Cuz it provides results on extremely large classes of spaces I guess

It all feels kinda pointless
https://en.wikipedia.org/wiki/Pointless_topology

imagine geometry without topology

Agree with most of what was said so far that it is rather tedious to begin with, but a very useful tool for later. Imo it also is essentially generalised geometry; we care about 'holes' (this is very vague, but is formalised by algebraic topology), 'pieces' (connectedness) and other properties that distance and angles are irrelevant to.

This allows us to generalise beyond metric spaces, and although most topological spaces we care about are metrisable (i.e. we could find a metric so that the topology induced by the metric is the same) e.g. manifolds, working with the metric is really annoying and gets in the way of these properties

It's useful for applications to Analysis and PDE

literally any type of geometries use it

also this, and a lot more like everywhere-used

it feels like the the glue for joining different areas of math, honestly

-# also I wanted to make the pointless topology joke after writing out my more serious answer 🗿

-# now that's pointless

Isn’t that just like any geometry before like 200 years ago cause topology is quite recent

literally most of maths were like started to develop after 1700-1800 and later so it is not a problem

Interesting that the article doesn't even mention Grothendieck topologies, even though they seem to have related goals.

Is a proper map from R^n to R always continuous can we say the same for R^n to R^m?

A proper map is a map such that the inverse image of any compact set in the target space is compact in the source space.

hmm

my first instinct is to say no

f(x) = x + 1/x
f(0) = 0
is proper in this sense

that’s a really nice example

if the domain is hausdorff and the image is compact, then a proper map is continuous

Ngl imo proper should always be assumed continuous anyway

Ah it seems conventions may vary

Maps are continuous by definition anyway

topology was highkey my favorite math class 😭

i get why people find it boring but i thought the constructions were super interesting esp bc i didn't know anything abt topology going in, and it generalized/formalized so many intuitive notions for me

I think the main motivating thing through basic point-set topology is the metrization theorems.
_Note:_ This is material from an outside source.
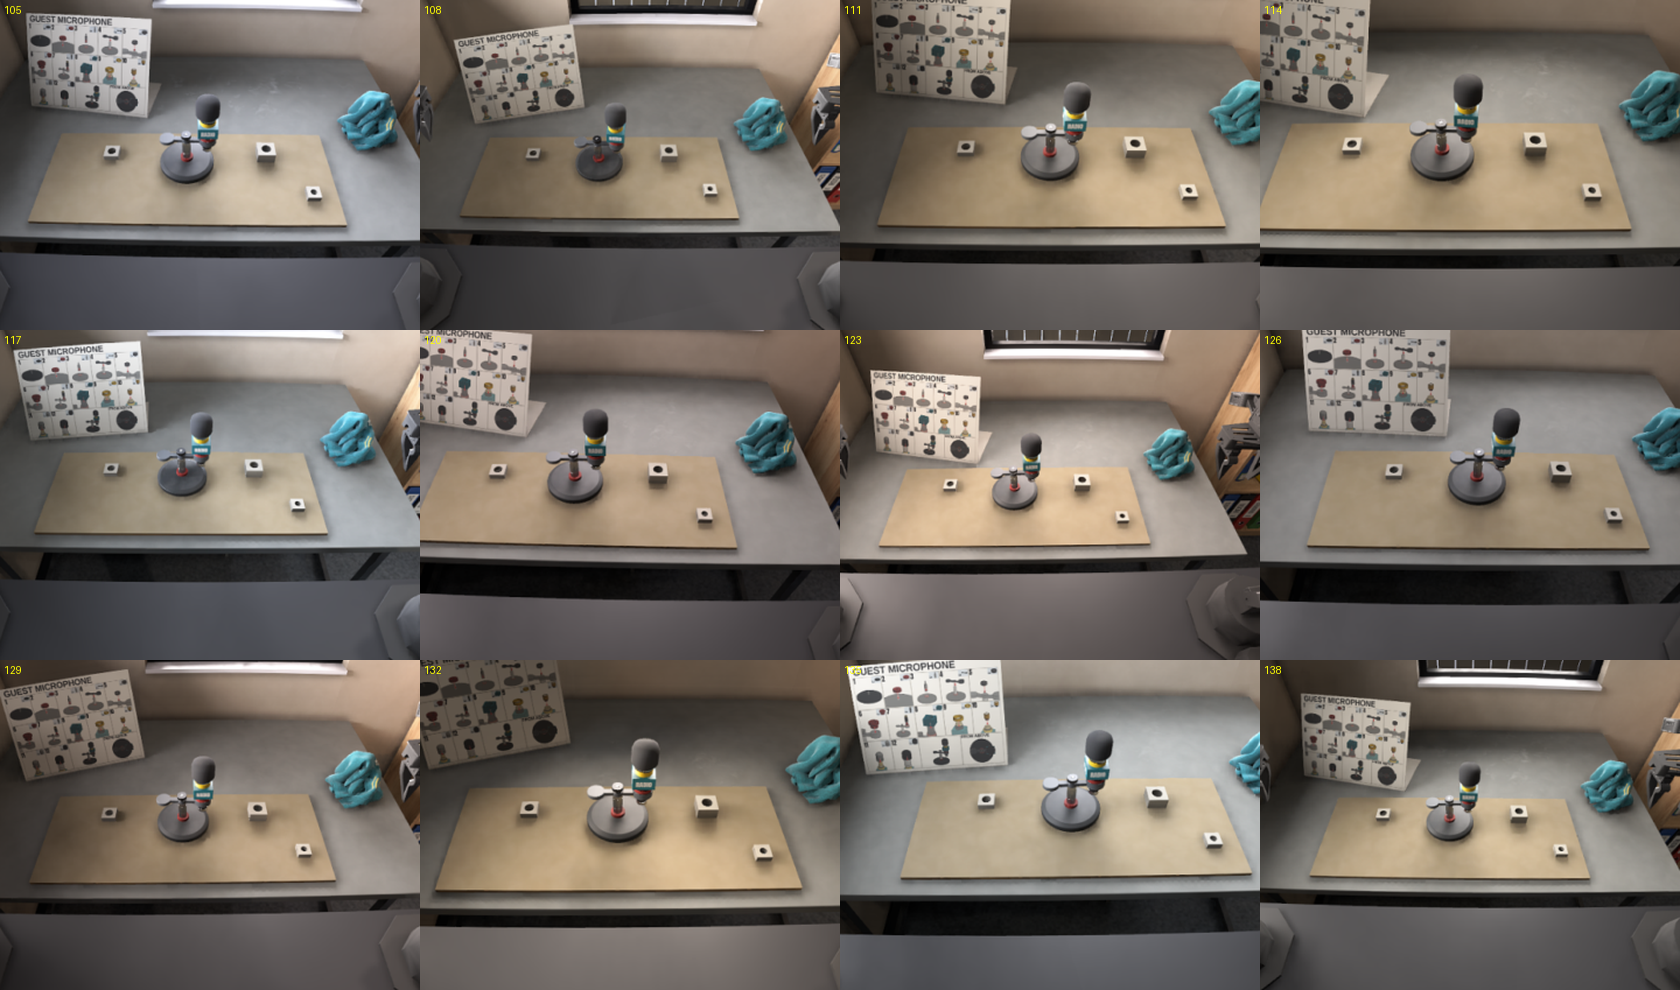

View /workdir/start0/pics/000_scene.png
The stuff to get there is neat but not so independently motivating.

I still have not found a good way of explaining simply why the topological space definition is good. Like what is a topological space, intuitively? I still don't have a good answer!

e.g. a metric space has an easy answer

i know uniform spaces are a thing but don't know almost anything about them except for vague memories of the definition

e.g. a group (ring, field, vector space, ...) has an easy explanation.

If it's of any interest, there's an interpretation of topological spaces as axiomatizing semidecidable propositions

that is of interest!

And so the reason we care is because they encode a lot of good logical data

A good resource for this is Topology Via Logic by Steven Vickers

a quick google brings me to https://builds.openlogicproject.org/content/intuitionistic-logic/semantics/topological-semantics.pdf

But basically the idea is: a semidecidable property is a property we can test, which will always be verifiable in finite time but need not be upper-bounded

I.e. is this number within 0.5 of that other number?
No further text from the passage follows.